Walking into Tina’s place reminded me of how different a single man’s and a single woman’s apartments can be, and it got me thinking about the contrasts between my own place and Jan’s when we first started dating.

On one level, it was a matter of stuff. Scattered about Jan’s place were what could be called collectibles--stuffed animals and dolls, porcelain statuettes, pretty containers for everything--and although there appeared to be a randomness to where everything was, each item seemed to be in the perfect place. The walls and shelves held framed pictures of family and friends, people smiling while on vacation or at special occasions, evidence of a life being lived. The furniture, while not expensive-looking, seemed to belong together, even if they hadn’t been purchased as a set. Things matched--the colors in the throw cushions on her couch blended with the curtains that hung at the windows, and which, in turn, meshed coherently with area rugs.
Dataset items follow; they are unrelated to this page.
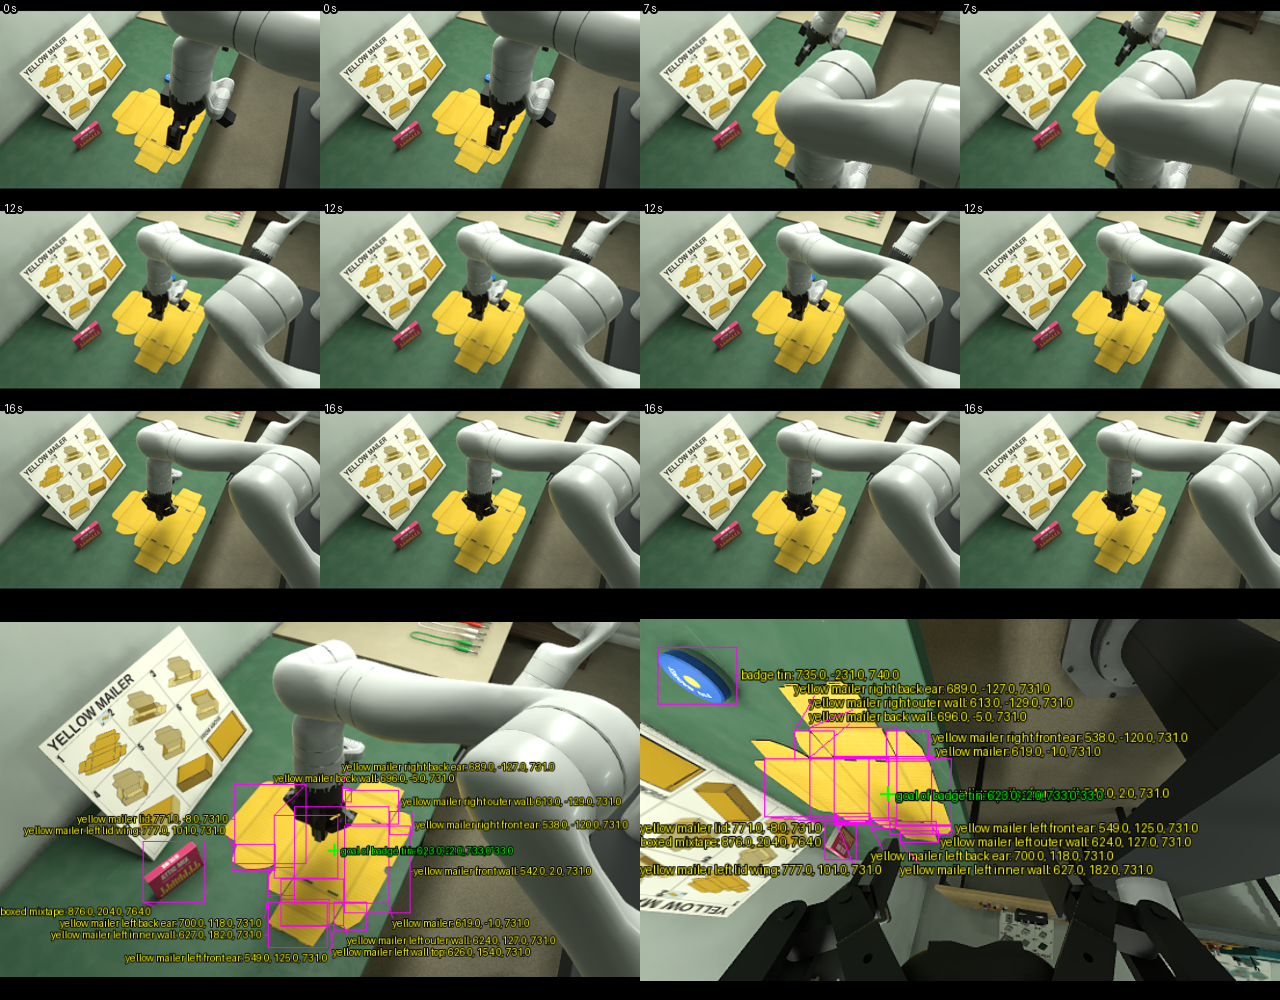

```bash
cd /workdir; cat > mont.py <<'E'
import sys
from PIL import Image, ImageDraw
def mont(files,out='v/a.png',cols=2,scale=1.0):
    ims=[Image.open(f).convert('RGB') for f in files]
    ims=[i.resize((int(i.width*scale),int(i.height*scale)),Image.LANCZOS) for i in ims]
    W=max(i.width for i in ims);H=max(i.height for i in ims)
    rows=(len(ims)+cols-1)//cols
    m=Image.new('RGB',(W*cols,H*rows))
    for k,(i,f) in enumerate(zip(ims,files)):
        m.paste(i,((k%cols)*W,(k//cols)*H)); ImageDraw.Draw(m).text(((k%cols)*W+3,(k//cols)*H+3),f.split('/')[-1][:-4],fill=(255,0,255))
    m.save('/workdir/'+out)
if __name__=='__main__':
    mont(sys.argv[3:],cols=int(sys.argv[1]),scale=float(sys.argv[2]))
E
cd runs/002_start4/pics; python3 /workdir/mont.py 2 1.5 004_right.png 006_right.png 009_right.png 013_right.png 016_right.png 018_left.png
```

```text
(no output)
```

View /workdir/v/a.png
Her plants thrived.

My place more closely resembled a storage unit than an apartment. I’d purchased a few cheap, third-hand pieces of furniture at a Goodwill store and strategically placed them about to provide unobstructed viewing of the television. The centerpiece of the living room, besides the TV, was an old recliner with worn armrests and a somewhat temperamental lever on its right side that sometimes stuck and left the leg rest up and sticking out at a shin-bruising height for days. Personal belongings languished in cardboard boxes, long after I’d moved in, retrieved only when I needed them. The bookshelves, on which books were stacked, not lined up, were three-fourths-inch-by-eight-inch planks of cheap pine resting on cinderblocks. I’d inherited the dirty white aluminum window blinds when I moved in, and who-knows-how-many years of dust stubbornly clung to the slats? The grayish white walls were bare, except for the BankBoston calendar with photos of scenic New England landscapes and the current Red Sox or Bruins season schedules that were attached to the walls using multi-colored push pins. The only plant life was the mold and mildew that had conquered the bathroom years before I had arrived.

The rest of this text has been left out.